Its about cultivating a particular entrepreneurial mindset. Not a dependency mindset.
BitShares is all about stimulating an entire decentralized ecosystem and one of its tactics is to encourage start-ups and spin-offs. Throughout this year we have experimented with various ways to encourage the emergence of a decentralized community of entrepreneurs. Grants and bounties and stipends and rewards and prizes have been used and now paid delegates are part of the mix.
Some delegate jobs make sense to be permanently funded exclusively by the blockchain. Others may just need a temporary start-up boost - and that should be part of their proposal.
Then people can vote for whether they like sponsoring a delegate who plans to be dependent on the blockchain forever vs. one that just wants help bootstrapping a profitable business that grows our ecosystem. I expect the market will produce lots of variations on this for voters to consider.
We need to make it socially acceptable, even praiseworthy, for a delegate to combine multiple income streams one of which comes from the block chain. (Until 100% pay reaches the value of a full time salary, this is almost essential for some delegates.)
While BM may be the classic example of someone who can easily justify being 100% paid by the blockchain forever, sometimes he has to lead by example.
Any trickle of funds he might raise from his example are incidental to the point he is trying to make.
I can see the merit of this approach. It generates lots of questions though in terms of ownership of the content.
Is his blog owned by the stakeholders because it's delegate funded, or is his delegate pay not enough to fund the blog on top of dev work, and he is claiming independent ownership of the blog? These websites (bitsharesblocks, metaexchange, bm blog) are all BitShares assets and I have been assuming, due to them being delegate funded, that they are owned by BitShares, not the creators.
If I used delegate pay to pay for Spanish + Chinese translations of BM's blog, it would all be owned by the stakeholders, like state-owned media. I could be free to assume BM would be fine with me doing that as it would all be done for the good of BitShares.
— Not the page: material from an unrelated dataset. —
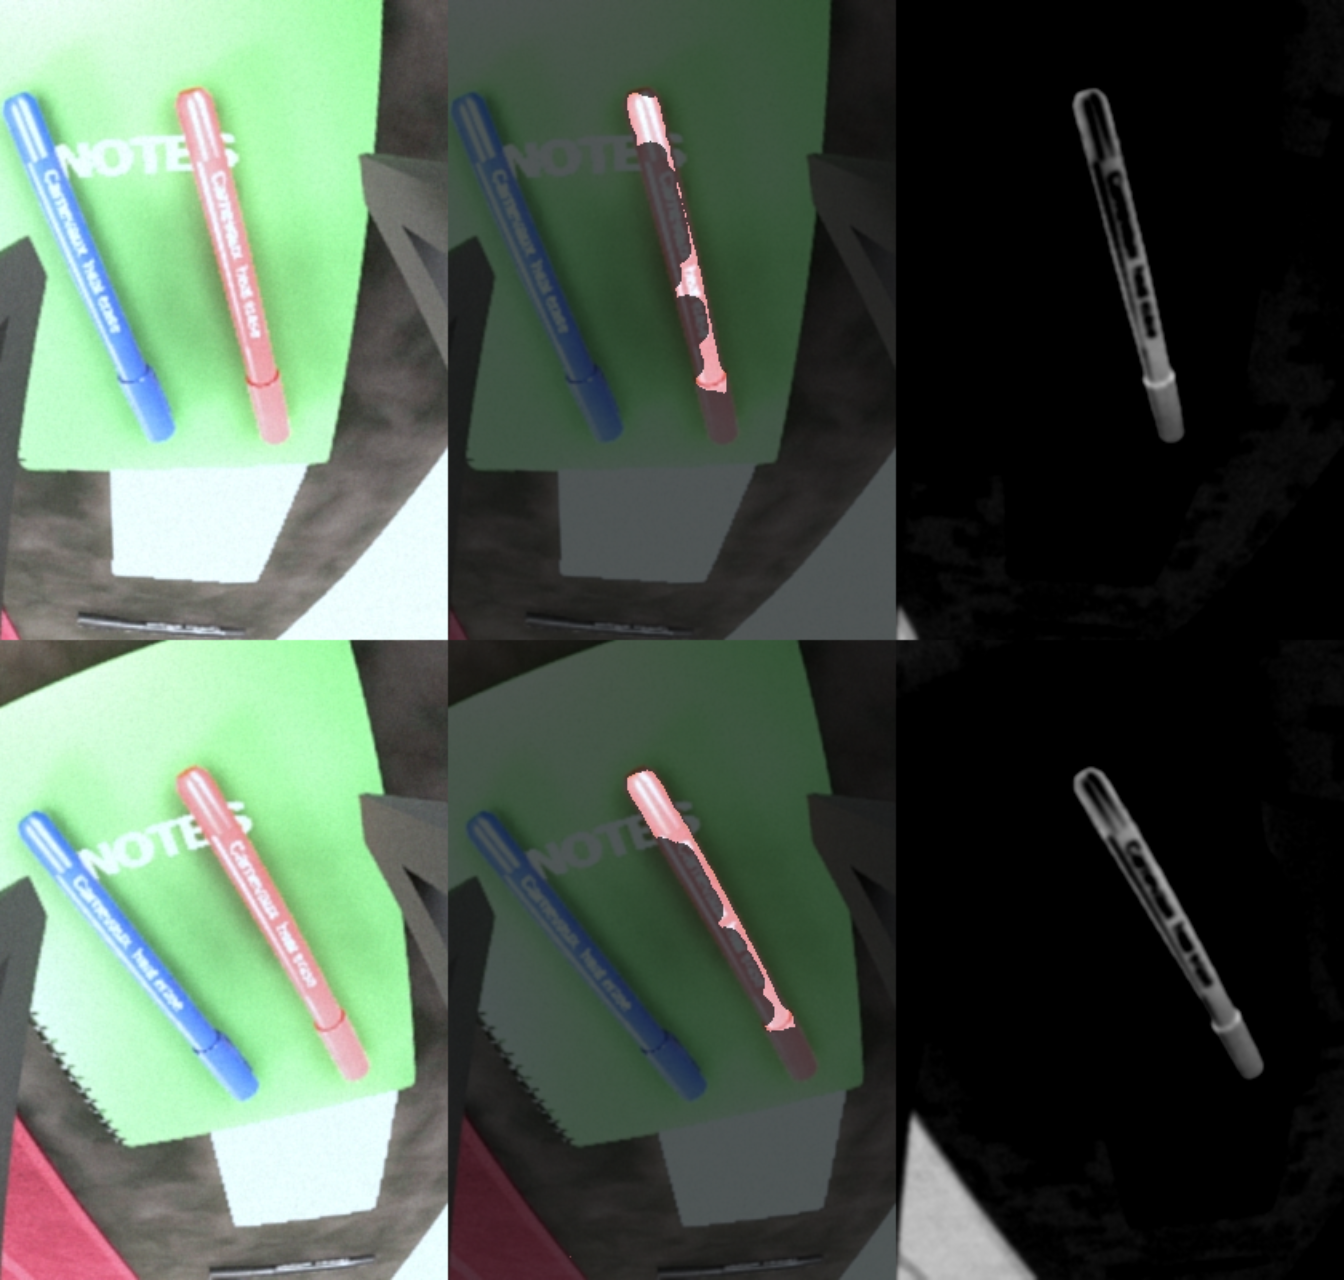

If his blog is not not owned by the stakeholders, he might want me to pay him for the right to use the content on another site, which would cost BitShares more money.
Important BitShares sites could become worth a lot of money in the future. It's necessary that its sorted out early on who owns them. The bitUSD Argentina portal being created by me + team will be owned by BitShares, because I will pay myself + team back for the expenses so there can be no ownership claim. If the site became really popular and I realised I could sell it for $xxk, I will be bound not to, as it is not my property.
These websites, owned by BitShares, could be used to help back the market pegged assets. In the very unlikely event of a blackswan creating uncollateralized bitassets, BitShares websites could be sold to create a bail out fund.
I thought about the idea (just theorising) of launching a crypto-media company that had a startup fund from BitShares for say, 6 months funding. BitShares would own perhaps, half of the company in exchange, and would receive half the advertising revenue and if the site was sold, half of the income. BitShares could become invested in many businesses in this way. I've about the legality though as BitShares is not legally defined (or is it?) so I don't know how well it can interact with companies.